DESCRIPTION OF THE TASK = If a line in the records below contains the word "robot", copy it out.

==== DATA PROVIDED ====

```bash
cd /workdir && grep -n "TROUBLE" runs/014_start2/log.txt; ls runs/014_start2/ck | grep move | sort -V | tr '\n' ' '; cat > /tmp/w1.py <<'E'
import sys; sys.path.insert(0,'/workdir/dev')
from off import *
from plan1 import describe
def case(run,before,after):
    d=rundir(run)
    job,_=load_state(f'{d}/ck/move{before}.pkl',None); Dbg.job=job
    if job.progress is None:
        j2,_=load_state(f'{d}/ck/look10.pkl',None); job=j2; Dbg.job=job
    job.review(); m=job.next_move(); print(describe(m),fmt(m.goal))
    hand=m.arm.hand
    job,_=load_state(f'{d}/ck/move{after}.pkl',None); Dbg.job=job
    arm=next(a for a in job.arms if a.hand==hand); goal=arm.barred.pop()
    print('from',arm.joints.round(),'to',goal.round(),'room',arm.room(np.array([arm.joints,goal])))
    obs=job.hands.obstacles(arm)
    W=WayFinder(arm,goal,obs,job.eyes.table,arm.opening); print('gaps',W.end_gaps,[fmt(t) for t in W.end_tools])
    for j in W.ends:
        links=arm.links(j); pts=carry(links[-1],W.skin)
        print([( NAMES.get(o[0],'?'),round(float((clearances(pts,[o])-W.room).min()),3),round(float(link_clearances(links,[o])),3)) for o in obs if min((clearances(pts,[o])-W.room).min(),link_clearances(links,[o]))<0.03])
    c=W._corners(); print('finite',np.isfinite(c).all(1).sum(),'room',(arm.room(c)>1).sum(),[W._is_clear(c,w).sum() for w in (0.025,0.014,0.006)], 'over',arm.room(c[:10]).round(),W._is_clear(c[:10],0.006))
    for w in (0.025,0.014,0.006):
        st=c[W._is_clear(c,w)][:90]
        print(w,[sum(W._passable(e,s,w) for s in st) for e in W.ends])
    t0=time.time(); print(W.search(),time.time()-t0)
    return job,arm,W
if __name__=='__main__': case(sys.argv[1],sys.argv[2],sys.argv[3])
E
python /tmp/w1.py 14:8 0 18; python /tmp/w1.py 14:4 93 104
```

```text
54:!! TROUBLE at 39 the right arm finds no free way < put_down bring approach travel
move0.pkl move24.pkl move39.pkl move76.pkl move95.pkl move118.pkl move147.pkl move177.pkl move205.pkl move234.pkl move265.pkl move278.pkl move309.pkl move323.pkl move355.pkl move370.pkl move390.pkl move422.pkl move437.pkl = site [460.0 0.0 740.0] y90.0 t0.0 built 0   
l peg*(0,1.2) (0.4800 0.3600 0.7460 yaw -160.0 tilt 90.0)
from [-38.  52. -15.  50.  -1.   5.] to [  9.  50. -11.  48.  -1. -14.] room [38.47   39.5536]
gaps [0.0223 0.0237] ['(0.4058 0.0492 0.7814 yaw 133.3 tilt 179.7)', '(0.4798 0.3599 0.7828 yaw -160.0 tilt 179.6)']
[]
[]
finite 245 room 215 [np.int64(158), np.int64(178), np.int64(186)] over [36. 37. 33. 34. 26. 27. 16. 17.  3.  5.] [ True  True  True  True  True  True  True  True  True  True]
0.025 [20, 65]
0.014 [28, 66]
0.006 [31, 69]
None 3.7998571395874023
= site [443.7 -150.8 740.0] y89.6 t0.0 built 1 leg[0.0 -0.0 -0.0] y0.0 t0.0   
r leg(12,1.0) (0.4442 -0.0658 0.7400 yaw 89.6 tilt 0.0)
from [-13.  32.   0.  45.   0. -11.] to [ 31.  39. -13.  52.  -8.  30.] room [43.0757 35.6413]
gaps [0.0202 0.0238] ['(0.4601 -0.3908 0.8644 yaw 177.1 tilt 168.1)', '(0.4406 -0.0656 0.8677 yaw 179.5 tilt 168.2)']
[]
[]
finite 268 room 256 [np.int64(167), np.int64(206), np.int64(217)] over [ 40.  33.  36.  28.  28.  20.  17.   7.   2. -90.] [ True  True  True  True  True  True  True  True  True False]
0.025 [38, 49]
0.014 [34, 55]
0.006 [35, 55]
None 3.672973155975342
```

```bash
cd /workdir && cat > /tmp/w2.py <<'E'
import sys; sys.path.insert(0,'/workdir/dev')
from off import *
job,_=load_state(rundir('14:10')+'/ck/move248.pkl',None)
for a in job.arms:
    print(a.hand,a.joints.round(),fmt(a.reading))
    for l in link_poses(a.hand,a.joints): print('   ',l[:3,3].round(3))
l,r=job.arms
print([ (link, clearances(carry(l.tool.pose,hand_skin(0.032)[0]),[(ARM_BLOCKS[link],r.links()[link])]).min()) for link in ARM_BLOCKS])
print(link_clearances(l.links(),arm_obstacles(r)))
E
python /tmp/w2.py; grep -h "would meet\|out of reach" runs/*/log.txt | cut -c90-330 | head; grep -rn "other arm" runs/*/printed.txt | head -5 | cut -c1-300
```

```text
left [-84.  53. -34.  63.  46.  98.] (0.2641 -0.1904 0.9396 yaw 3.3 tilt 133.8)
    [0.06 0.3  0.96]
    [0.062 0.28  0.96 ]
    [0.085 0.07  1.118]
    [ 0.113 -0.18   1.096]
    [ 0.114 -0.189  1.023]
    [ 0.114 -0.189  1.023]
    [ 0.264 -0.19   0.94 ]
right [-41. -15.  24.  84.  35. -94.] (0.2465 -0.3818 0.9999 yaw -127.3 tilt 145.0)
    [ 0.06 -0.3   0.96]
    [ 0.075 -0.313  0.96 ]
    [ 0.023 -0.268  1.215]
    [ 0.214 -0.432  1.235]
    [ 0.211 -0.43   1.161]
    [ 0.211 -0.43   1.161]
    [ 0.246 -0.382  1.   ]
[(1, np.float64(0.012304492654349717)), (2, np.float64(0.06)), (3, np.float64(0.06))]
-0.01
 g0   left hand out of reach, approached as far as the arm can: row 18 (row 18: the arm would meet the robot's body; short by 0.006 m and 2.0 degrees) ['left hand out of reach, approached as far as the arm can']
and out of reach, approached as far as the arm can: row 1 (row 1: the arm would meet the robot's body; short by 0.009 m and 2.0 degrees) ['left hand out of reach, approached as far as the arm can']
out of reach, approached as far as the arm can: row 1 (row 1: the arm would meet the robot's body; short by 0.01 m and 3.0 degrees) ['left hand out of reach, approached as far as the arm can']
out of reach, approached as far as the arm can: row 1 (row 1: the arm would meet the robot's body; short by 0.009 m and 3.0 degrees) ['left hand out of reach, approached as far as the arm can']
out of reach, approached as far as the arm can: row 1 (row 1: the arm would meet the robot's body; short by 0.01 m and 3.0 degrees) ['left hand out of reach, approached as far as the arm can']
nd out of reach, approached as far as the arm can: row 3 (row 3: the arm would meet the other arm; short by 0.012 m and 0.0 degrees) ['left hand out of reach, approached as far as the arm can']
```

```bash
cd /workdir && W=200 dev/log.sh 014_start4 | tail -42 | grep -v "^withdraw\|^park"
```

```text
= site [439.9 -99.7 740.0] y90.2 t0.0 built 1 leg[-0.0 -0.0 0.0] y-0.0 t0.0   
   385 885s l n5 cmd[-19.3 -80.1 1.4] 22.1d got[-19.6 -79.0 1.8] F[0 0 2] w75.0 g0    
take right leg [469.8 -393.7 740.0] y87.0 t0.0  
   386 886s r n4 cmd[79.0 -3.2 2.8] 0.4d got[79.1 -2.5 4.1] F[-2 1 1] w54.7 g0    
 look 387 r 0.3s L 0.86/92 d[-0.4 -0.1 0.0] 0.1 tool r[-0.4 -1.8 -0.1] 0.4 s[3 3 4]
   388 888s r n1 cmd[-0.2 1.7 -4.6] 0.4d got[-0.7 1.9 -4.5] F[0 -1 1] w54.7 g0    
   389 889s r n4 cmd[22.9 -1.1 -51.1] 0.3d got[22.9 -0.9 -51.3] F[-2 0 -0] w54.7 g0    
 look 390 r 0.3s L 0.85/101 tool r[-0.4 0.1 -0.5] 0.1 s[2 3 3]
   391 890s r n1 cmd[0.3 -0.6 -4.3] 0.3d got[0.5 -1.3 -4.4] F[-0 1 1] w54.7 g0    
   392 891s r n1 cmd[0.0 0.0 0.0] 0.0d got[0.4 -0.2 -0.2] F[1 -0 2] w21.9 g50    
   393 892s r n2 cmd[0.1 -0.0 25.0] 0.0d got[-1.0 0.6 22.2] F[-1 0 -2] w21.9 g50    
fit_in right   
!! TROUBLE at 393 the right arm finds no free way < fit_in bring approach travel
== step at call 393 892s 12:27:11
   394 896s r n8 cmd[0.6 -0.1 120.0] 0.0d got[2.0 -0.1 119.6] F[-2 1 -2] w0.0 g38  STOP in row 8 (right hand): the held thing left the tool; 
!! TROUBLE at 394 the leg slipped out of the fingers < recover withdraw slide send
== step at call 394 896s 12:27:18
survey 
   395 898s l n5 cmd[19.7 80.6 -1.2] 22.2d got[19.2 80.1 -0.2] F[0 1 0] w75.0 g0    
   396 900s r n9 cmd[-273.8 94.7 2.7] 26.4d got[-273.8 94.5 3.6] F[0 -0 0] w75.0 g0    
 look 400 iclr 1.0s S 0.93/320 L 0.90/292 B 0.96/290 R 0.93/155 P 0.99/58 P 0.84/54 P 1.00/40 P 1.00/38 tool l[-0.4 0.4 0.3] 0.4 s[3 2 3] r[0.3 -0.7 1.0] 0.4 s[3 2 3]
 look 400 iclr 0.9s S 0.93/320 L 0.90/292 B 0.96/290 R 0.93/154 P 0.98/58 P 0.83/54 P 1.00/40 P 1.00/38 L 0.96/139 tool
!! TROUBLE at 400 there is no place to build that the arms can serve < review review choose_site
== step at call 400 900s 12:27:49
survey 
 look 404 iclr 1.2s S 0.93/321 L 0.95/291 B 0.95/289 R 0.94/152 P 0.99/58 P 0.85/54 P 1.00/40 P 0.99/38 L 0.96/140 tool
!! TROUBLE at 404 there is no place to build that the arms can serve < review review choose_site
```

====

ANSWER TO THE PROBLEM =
 g0   left hand out of reach, approached as far as the arm can: row 18 (row 18: the arm would meet the robot's body; short by 0.006 m and 2.0 degrees) ['left hand out of reach, approached as far as the arm can']
and out of reach, approached as far as the arm can: row 1 (row 1: the arm would meet the robot's body; short by 0.009 m and 2.0 degrees) ['left hand out of reach, approached as far as the arm can']
out of reach, approached as far as the arm can: row 1 (row 1: the arm would meet the robot's body; short by 0.01 m and 3.0 degrees) ['left hand out of reach, approached as far as the arm can']
out of reach, approached as far as the arm can: row 1 (row 1: the arm would meet the robot's body; short by 0.009 m and 3.0 degrees) ['left hand out of reach, approached as far as the arm can']
out of reach, approached as far as the arm can: row 1 (row 1: the arm would meet the robot's body; short by 0.01 m and 3.0 degrees) ['left hand out of reach, approached as far as the arm can']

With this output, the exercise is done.